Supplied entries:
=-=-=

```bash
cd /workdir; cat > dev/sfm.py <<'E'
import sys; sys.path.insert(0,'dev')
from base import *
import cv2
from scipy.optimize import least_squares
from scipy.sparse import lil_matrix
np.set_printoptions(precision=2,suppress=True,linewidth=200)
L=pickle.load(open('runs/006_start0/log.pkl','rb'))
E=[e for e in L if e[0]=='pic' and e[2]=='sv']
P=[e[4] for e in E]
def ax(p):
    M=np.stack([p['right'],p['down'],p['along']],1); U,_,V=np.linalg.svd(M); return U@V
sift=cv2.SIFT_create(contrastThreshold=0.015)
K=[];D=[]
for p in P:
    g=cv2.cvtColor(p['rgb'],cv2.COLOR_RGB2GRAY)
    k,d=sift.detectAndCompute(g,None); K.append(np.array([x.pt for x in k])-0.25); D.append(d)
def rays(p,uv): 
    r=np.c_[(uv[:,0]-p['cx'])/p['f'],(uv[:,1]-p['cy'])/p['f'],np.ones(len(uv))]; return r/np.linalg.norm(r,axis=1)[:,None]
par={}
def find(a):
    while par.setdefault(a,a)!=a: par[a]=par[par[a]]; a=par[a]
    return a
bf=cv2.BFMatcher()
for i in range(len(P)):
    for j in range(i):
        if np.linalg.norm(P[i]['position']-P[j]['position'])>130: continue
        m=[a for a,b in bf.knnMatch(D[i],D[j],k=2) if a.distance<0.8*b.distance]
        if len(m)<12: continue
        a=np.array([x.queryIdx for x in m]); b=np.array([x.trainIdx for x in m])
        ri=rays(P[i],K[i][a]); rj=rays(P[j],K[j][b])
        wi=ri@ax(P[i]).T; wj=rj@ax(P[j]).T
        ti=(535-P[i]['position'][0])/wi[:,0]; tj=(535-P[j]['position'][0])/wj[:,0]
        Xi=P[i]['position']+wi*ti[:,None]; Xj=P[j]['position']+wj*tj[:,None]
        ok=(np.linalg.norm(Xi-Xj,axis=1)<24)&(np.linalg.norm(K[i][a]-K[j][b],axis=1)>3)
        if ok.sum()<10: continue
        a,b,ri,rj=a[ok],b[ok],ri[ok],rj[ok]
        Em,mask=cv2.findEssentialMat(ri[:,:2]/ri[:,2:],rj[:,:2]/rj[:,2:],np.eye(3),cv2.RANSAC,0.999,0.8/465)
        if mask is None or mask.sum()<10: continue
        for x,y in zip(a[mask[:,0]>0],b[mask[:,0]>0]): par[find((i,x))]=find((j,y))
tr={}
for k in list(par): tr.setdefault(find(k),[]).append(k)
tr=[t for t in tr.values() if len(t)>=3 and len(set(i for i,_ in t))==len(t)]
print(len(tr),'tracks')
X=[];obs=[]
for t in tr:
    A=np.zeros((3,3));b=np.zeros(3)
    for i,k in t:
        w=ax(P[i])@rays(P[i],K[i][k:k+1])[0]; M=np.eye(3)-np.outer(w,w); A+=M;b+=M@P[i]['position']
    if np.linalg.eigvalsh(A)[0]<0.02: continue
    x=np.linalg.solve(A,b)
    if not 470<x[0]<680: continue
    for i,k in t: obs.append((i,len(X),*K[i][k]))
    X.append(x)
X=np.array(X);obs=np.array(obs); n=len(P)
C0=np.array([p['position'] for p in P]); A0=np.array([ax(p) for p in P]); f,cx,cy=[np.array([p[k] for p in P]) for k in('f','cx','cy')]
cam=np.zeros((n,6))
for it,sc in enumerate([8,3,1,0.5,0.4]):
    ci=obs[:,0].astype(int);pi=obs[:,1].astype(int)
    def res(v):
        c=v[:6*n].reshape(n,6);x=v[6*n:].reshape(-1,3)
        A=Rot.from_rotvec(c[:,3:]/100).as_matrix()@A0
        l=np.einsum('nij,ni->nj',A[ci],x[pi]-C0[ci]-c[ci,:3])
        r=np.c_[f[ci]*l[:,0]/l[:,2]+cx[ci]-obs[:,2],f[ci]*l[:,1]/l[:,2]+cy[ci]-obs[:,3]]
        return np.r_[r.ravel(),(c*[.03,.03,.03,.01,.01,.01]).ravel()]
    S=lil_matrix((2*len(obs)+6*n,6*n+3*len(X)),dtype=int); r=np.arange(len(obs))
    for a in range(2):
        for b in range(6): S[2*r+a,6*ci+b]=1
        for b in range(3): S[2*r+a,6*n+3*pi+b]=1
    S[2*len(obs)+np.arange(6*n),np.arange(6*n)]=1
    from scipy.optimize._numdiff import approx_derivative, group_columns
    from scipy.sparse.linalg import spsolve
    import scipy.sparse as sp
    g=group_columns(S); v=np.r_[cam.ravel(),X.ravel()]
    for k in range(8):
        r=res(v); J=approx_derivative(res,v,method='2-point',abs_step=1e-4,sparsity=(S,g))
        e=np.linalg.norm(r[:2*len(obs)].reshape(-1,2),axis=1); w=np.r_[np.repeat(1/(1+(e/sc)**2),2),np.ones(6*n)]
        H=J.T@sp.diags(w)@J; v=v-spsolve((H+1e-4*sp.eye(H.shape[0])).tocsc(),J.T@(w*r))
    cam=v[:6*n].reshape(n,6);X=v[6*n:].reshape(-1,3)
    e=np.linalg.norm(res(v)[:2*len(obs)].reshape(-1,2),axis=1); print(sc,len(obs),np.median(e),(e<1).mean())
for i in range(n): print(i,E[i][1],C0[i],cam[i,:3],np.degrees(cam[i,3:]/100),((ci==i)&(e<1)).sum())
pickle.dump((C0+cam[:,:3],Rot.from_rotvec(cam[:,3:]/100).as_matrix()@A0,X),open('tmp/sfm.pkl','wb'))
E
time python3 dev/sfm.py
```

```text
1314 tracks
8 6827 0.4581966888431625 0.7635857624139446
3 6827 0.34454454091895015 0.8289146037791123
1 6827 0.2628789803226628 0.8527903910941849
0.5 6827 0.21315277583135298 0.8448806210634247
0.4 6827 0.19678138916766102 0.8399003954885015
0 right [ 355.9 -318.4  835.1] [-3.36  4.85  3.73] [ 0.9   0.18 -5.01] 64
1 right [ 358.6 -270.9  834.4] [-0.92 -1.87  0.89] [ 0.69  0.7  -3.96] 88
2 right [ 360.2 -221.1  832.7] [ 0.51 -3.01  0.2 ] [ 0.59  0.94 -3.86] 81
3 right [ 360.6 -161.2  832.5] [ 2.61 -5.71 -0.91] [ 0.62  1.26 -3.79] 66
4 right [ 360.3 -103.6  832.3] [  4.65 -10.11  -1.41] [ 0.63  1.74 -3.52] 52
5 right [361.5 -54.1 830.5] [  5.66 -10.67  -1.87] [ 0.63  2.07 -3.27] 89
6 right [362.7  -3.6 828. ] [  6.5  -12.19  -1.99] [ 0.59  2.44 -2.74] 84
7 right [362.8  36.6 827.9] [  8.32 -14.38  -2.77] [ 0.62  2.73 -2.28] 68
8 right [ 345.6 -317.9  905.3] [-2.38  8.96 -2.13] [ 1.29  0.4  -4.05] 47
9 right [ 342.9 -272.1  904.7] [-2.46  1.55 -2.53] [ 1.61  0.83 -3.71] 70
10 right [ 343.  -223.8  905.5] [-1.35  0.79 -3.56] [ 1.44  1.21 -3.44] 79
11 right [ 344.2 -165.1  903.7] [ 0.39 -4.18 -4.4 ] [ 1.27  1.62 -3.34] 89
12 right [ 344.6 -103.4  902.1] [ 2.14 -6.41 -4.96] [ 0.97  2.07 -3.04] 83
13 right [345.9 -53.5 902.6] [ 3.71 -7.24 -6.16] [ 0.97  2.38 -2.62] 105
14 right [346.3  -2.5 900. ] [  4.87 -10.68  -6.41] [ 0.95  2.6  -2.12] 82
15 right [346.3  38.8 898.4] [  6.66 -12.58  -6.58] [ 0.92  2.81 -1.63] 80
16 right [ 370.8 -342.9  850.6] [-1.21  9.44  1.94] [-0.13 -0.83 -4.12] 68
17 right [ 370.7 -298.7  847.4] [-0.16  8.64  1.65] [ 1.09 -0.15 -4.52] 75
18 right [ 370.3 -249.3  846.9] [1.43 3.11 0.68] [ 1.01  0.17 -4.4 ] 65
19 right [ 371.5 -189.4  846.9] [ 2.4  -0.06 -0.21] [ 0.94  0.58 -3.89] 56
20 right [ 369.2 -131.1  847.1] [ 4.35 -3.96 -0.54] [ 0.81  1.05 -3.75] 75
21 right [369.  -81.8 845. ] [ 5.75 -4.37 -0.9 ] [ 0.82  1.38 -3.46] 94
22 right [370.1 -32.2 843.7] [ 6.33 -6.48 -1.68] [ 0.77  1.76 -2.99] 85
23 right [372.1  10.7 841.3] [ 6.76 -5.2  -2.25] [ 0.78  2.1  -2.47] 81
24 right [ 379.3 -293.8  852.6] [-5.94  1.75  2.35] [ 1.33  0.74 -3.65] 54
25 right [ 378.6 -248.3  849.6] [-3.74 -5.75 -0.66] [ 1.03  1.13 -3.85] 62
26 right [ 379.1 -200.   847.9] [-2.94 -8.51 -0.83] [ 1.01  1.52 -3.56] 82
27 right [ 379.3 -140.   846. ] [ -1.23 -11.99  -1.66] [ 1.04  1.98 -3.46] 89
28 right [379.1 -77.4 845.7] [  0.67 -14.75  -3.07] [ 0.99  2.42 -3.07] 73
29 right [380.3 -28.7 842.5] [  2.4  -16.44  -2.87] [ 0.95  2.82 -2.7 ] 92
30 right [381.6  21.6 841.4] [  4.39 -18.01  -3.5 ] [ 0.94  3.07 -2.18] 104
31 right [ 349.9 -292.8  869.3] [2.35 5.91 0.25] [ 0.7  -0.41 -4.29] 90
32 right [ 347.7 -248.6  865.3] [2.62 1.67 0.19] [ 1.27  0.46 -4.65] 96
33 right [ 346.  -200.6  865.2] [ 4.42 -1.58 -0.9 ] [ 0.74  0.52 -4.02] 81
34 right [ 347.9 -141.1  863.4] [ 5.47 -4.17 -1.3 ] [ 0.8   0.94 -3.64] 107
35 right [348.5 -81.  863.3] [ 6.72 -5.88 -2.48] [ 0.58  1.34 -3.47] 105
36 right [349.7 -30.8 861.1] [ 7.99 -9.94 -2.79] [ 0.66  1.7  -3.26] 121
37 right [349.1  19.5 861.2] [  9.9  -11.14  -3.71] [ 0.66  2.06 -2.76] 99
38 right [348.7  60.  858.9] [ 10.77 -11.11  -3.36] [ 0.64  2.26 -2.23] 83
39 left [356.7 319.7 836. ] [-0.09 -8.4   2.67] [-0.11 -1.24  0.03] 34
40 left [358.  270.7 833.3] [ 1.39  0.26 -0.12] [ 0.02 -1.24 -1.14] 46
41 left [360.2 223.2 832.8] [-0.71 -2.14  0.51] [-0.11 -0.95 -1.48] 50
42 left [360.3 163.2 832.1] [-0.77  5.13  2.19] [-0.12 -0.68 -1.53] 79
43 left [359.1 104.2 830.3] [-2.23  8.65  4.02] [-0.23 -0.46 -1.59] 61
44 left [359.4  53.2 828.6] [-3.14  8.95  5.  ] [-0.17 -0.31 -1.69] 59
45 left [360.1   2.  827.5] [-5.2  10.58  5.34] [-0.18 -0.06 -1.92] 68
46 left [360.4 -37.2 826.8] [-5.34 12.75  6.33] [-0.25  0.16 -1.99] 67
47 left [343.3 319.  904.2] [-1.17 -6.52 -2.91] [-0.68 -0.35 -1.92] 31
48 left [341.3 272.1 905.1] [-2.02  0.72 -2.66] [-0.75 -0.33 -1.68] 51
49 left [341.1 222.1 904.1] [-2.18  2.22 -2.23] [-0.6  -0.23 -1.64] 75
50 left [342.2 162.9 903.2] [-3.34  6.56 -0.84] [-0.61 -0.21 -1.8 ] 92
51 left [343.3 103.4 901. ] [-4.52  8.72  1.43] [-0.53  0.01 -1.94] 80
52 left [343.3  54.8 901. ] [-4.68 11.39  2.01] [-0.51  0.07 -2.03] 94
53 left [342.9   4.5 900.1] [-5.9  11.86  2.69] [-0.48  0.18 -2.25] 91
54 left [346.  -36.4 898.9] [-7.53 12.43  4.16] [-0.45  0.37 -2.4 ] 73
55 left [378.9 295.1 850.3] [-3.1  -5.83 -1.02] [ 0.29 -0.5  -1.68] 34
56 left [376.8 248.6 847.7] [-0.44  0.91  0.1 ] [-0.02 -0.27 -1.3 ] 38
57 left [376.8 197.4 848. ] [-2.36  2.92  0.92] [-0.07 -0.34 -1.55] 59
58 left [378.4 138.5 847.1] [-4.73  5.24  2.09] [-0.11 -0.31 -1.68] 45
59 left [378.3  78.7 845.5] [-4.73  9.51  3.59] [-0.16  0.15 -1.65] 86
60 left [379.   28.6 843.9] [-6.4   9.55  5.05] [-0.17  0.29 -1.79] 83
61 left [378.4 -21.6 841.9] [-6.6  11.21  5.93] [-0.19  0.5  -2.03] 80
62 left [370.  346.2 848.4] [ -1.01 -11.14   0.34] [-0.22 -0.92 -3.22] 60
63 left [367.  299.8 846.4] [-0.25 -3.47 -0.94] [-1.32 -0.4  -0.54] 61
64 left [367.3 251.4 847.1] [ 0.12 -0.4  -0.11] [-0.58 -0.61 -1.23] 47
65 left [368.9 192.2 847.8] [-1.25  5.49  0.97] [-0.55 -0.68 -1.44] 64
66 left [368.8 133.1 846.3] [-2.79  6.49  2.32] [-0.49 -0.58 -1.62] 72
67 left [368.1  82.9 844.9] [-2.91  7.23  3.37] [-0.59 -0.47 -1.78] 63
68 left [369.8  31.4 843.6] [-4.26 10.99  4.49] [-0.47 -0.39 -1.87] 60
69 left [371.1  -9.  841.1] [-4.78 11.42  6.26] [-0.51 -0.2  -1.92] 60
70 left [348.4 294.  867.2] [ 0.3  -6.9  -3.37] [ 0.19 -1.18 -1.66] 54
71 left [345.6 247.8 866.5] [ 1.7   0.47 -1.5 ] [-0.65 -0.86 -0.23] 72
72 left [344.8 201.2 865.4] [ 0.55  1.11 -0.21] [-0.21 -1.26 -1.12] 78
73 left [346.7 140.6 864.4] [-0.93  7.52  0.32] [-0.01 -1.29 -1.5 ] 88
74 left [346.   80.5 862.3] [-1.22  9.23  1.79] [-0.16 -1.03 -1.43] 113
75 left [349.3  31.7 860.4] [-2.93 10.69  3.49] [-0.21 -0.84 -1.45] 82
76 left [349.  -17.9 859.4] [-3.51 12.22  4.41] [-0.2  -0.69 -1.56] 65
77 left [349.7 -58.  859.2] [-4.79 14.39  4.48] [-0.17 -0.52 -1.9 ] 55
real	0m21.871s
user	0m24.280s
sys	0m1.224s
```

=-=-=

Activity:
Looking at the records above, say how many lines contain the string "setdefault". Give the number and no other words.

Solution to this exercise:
2